6Avant que le néolibéralisme ne prenne un tel essor débridé, la société coréenne était sous l’influence des retombées d’une démocratisation tourmentée. Les années 1980 se sont gravées dans la mémoire collective des Coréens comme la période de l’expression de l’aspiration à la démocratie dans tous les secteurs de la société, culminant en 1987 lorsque le gouvernement a cédé finalement aux diverses revendications (y compris le suffrage universel direct pour l’élection présidentielle) de la société civile qui s’est insurgée violemment contre le gouvernement pendant quelques mois. Comme nous l’avons déjà analysé dans un autre travail, le régime du cœur animant les militants universitaires qui ont joué le rôle principal dans les mouvements sociaux de cette époque, se caractérise par ce qui est appelé l’« authenticité » [8].

7Cette éthique tire son origine de la pensée du XVIIIe siècle, notamment celle de Rousseau et de Herder, en mettant l’accent sur la capacité morale innée de l’homme à distinguer le vrai du faux par le simple dialogue avec sa voix intérieure au lieu d’obéir aveuglément aux normes imposées par la communauté. Elle s’est cristallisée conceptuellement dans la philosophie existentialiste, de Kierkegaard à Sartre et Camus, en passant par Heidegger, en tant que telos de l’être-là (Dasein) fatalement jeté dans le monde et existentiellement prêt à l’attente de sa mort [9]. Or, dans les années 1960, cette éthique en est arrivée à se conjuguer au politique sous la forme de « politique de l’authenticité » [10]. Par exemple, la « New Left » américaine réunit la poursuite individuelle du soi authentique et la volonté collective pour une meilleure société, ces deux projets n’étant pas différents en réalité, dans la mesure où afin de vivre en tant qu’être authentique, il faut que la société soit non répressive et non discriminatoire. Ainsi l’éthique et le politique se sont croisés dans l’authenticité, entendue comme régime du cœur pour ceux qui voulaient changer de monde [11].

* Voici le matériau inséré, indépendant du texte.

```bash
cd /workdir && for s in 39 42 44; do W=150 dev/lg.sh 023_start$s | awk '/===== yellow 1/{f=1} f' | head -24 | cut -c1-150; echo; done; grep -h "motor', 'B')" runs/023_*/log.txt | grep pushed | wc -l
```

8Quant à la société coréenne, c’est pendant les années 1980 et jusqu’au début des années 1990 que l’authenticité éthico-politique régnait en qualité de régime du cœur, formant une solide structure morale qui donnait un sens à la vie et à la mort auprès de ceux qui le cherchaient. Beaucoup de jeunes étudiants, ouvriers, citoyens s’insurgeant contre le pouvoir, ont été emprisonnés, torturés, assassinés, voire même se sont immolés par le feu. Ces victimes ont été sacrifiées sur l’autel de la démocratie. Selon les règles de conduite de l’authenticité, la vie vouée au sacrifice pour une cause est plus honorable que la survie dans un monde ignoble, et la vie politique (bios) prime sur la vie biologique (zoè). Le sujet de l’authenticité s’avère ainsi être le protestataire. Son moi s’intériorise par l’autoréflexion éthique, mais il est en même temps toujours prêt à s’engager dans le monde extérieur, qui lui apparaît comme la sphère publique (Habermas). Voici sa logique de fonctionnement. C’est précisément ce régime du cœur qui s’est écroulé avec l’importation des idées néolibérales. Celle-ci a entraîné une reconfiguration drastique de tous les domaines de société, produisant une série de phénomènes typiques, tels que la fragilisation du marché du travail, l’augmentation incontrôlable des emplois temporaires, la hausse du taux de chômage et des licenciements, la bipolarisation des classes sociales, le rétrécissement important de la classe moyenne, la croissance considérable du nombre de suicides, etc.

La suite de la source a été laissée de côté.